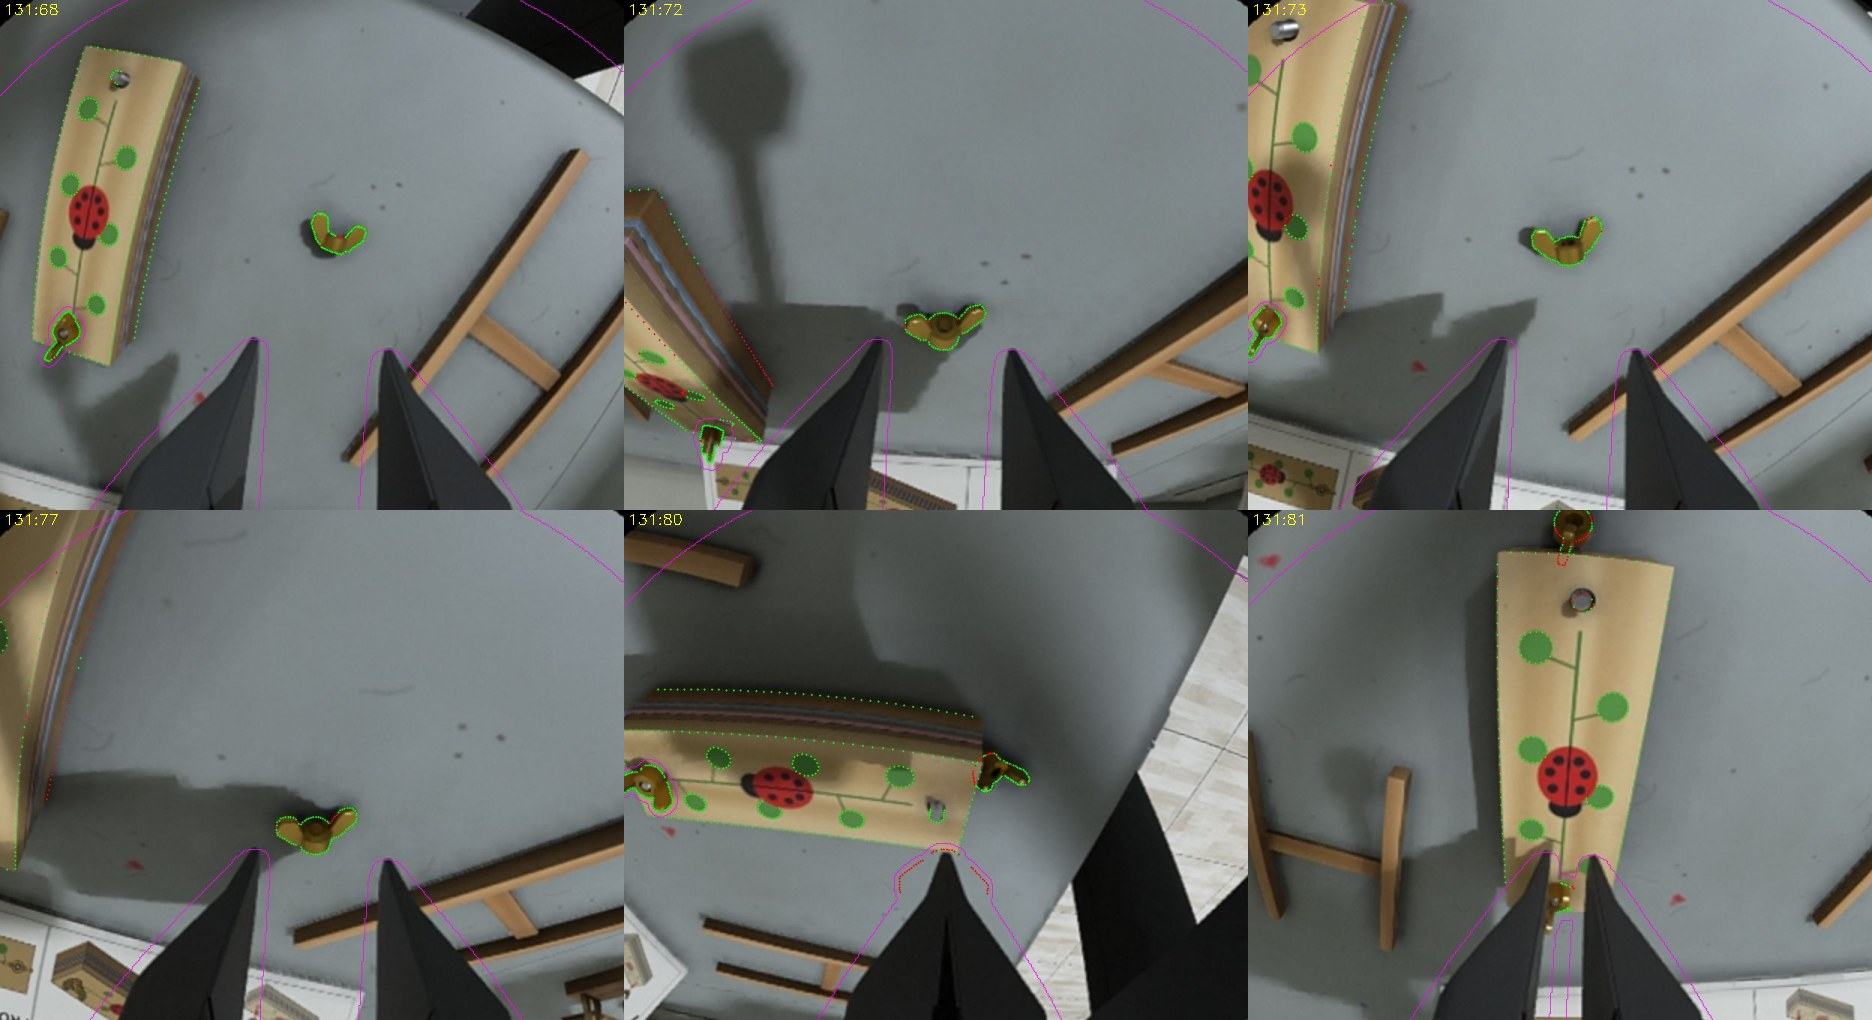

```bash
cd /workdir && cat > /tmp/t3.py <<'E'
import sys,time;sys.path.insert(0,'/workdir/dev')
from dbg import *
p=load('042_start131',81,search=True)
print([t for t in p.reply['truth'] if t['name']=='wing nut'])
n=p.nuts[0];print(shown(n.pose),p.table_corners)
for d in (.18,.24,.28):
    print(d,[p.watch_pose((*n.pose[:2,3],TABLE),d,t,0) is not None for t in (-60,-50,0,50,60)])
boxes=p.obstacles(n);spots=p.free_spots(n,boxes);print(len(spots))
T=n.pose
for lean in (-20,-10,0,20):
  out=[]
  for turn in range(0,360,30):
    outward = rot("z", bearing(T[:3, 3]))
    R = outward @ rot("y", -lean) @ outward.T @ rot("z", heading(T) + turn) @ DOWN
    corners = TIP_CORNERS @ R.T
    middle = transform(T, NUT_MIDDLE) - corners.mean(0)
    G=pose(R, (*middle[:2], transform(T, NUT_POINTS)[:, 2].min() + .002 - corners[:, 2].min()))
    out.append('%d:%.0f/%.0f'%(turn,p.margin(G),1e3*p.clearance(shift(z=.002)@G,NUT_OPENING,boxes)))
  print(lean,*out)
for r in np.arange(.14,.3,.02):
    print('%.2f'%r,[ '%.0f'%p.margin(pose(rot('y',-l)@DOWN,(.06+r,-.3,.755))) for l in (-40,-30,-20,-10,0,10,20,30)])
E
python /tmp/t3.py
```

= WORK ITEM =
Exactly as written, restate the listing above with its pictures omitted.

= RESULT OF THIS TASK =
```bash
cd /workdir && cat > /tmp/t3.py <<'E'
import sys,time;sys.path.insert(0,'/workdir/dev')
from dbg import *
p=load('042_start131',81,search=True)
print([t for t in p.reply['truth'] if t['name']=='wing nut'])
n=p.nuts[0];print(shown(n.pose),p.table_corners)
for d in (.18,.24,.28):
    print(d,[p.watch_pose((*n.pose[:2,3],TABLE),d,t,0) is not None for t in (-60,-50,0,50,60)])
boxes=p.obstacles(n);spots=p.free_spots(n,boxes);print(len(spots))
T=n.pose
for lean in (-20,-10,0,20):
  out=[]
  for turn in range(0,360,30):
    outward = rot("z", bearing(T[:3, 3]))
    R = outward @ rot("y", -lean) @ outward.T @ rot("z", heading(T) + turn) @ DOWN
    corners = TIP_CORNERS @ R.T
    middle = transform(T, NUT_MIDDLE) - corners.mean(0)
    G=pose(R, (*middle[:2], transform(T, NUT_POINTS)[:, 2].min() + .002 - corners[:, 2].min()))
    out.append('%d:%.0f/%.0f'%(turn,p.margin(G),1e3*p.clearance(shift(z=.002)@G,NUT_OPENING,boxes)))
  print(lean,*out)
for r in np.arange(.14,.3,.02):
    print('%.2f'%r,[ '%.0f'%p.margin(pose(rot('y',-l)@DOWN,(.06+r,-.3,.755))) for l in (-40,-30,-20,-10,0,10,20,30)])
E
python /tmp/t3.py
```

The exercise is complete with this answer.